= Theard Aladin =

Theard Aladin (October 12, 1925 – August 17, 1993) was a Haitian self-taught artist, noted for his artwork depicting Haitian life and use of bright colors in paintings.

== Biography ==
Aladin was from Jacmel, a city on the southern coast of Haiti. After working as a stonemason and farmer for many years, Aladin suffered a serious back injury in 1983, which left him unable to continue this line of work. For months he supported his family by doing odd jobs around Jacmel, but in fall of 1984, he had a dream in which he was told that he was an artist. The very next day, he began his first painting. Shortly thereafter, Aladin moved to a house in Carrefour, a commune outside of Port-au-Prince, where he worked closely with other Haitian artists until 1987. The subject matter of his paintings was typically scenes of working-class Haitians, but occasionally Aladin depicted religious accounts inspired by Haitian Vodou.

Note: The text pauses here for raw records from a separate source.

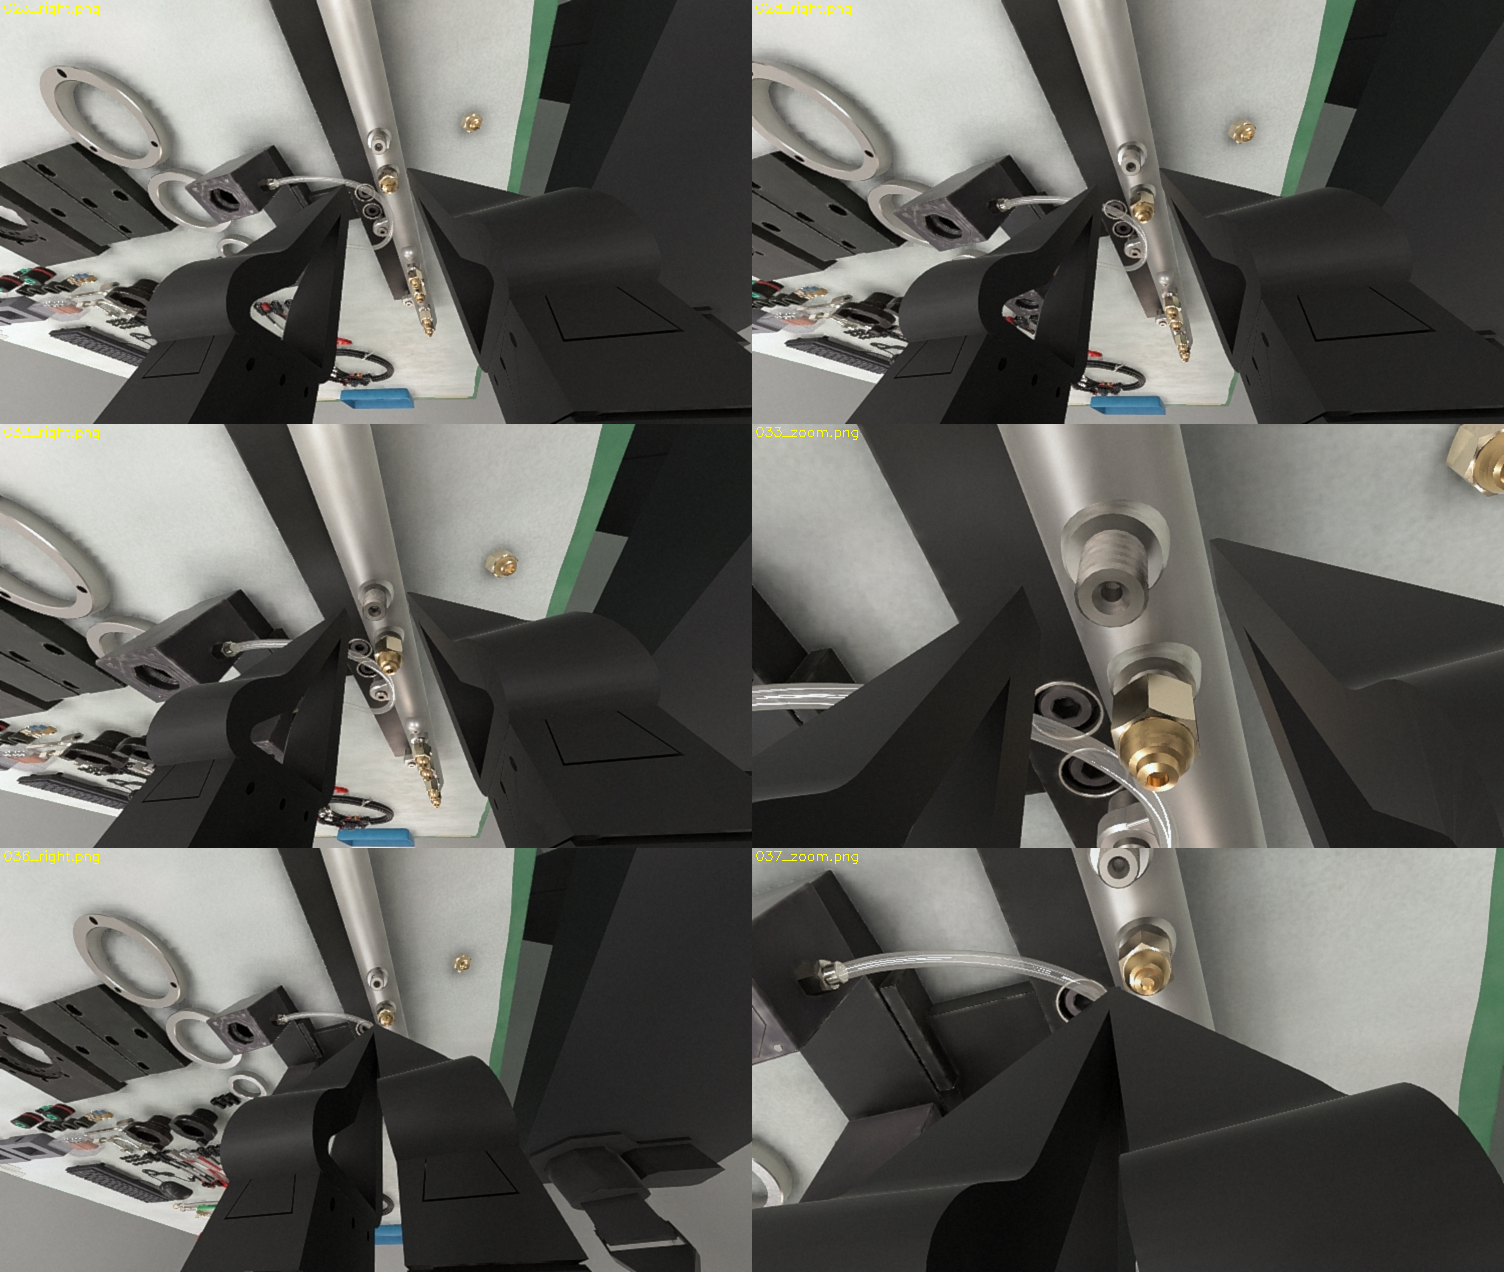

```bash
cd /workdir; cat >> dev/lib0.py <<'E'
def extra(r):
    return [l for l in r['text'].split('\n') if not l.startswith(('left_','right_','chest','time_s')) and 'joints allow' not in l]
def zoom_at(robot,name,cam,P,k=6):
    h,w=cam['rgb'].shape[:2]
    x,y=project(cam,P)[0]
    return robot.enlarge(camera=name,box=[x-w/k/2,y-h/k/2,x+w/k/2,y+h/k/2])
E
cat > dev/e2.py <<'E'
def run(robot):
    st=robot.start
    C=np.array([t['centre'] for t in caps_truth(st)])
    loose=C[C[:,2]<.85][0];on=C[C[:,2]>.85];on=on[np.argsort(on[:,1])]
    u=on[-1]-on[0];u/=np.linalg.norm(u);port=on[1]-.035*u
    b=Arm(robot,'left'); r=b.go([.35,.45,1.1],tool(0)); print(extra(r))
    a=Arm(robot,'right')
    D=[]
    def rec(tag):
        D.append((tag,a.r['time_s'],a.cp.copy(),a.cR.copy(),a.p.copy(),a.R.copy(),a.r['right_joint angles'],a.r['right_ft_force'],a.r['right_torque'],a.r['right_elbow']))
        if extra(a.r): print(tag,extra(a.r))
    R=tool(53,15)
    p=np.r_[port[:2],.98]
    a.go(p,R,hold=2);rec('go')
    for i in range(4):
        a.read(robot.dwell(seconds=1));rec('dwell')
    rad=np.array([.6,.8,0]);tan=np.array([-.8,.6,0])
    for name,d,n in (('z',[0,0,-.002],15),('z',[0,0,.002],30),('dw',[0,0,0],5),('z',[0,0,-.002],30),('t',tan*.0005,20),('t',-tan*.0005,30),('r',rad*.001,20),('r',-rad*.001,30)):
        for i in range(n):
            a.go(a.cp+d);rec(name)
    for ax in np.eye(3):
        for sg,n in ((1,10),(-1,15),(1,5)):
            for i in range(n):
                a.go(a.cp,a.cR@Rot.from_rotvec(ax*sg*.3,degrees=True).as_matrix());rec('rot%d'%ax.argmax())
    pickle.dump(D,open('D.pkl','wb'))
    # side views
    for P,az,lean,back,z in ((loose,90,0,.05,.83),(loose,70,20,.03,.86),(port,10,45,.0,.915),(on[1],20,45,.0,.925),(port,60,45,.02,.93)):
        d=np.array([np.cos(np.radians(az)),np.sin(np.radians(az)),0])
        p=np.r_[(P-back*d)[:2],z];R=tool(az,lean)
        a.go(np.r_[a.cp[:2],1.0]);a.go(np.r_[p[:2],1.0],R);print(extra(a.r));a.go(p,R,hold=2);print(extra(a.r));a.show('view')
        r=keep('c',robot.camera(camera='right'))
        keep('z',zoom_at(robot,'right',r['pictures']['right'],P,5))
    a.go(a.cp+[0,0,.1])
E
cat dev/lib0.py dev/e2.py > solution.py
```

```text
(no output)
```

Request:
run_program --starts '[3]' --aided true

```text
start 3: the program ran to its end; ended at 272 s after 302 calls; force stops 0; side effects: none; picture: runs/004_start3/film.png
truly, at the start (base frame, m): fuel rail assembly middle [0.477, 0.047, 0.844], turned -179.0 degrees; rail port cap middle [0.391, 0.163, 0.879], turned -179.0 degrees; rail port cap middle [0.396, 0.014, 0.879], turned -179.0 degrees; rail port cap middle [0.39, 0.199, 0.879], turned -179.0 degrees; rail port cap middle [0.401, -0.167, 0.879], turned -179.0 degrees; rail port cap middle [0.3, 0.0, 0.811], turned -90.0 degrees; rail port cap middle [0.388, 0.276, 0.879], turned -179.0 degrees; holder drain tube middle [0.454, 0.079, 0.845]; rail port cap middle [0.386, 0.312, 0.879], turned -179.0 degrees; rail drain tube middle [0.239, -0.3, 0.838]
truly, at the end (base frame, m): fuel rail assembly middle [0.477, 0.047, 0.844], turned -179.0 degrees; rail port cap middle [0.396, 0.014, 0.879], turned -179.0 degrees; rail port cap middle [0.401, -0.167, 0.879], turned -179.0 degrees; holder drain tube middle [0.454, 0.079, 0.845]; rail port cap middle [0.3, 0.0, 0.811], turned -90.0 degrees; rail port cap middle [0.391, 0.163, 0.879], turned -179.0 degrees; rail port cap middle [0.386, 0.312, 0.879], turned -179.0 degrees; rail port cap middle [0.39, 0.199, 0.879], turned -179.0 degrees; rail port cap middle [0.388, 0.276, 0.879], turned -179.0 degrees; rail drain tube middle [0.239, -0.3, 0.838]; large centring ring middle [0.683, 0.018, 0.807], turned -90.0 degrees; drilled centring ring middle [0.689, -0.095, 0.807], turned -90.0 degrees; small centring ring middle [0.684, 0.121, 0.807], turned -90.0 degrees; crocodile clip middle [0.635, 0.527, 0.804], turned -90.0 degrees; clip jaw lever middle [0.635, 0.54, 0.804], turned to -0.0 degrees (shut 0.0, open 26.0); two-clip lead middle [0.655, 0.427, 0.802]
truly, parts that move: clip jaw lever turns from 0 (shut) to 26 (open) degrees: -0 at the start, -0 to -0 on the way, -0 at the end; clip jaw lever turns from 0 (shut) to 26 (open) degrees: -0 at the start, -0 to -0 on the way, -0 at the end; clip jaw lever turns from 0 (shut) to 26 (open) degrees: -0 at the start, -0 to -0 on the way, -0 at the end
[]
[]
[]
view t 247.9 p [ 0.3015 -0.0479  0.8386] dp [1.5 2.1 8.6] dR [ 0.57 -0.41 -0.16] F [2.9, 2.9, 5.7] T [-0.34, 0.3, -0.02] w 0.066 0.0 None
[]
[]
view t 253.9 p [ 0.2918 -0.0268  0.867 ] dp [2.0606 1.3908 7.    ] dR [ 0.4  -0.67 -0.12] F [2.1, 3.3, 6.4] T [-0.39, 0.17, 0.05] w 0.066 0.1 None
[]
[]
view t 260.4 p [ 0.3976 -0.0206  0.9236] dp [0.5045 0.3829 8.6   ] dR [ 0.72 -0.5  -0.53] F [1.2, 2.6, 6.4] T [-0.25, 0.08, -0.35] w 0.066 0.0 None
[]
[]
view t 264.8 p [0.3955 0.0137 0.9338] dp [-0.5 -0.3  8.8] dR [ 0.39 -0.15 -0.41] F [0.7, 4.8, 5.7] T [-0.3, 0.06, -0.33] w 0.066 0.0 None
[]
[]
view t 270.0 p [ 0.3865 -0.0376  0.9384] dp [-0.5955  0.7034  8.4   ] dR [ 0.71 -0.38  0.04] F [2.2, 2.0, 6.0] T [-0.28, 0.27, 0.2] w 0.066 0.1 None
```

Aladin's artwork has been featured in books, including "The Vodou Box" by Manuela Dunn Mascetti. He was also mentioned in the book Latin American and Caribbean Artists of the Modern Era: A Biographical Dictionary which said he was "noted for his colorful naive compositions depicting Haitian life."

He died of heart disease on August 17, 1993, at the age of 68.

Theard had nine children, among which is artist Agathe Aladin. She spent much of her early life watching and helping her father paint.

His work is included in various galleries and exhibitions including "The Jonathan Demme Collection of Self-Taught Art" (2014) at Material Culture Gallery in Philadelphia.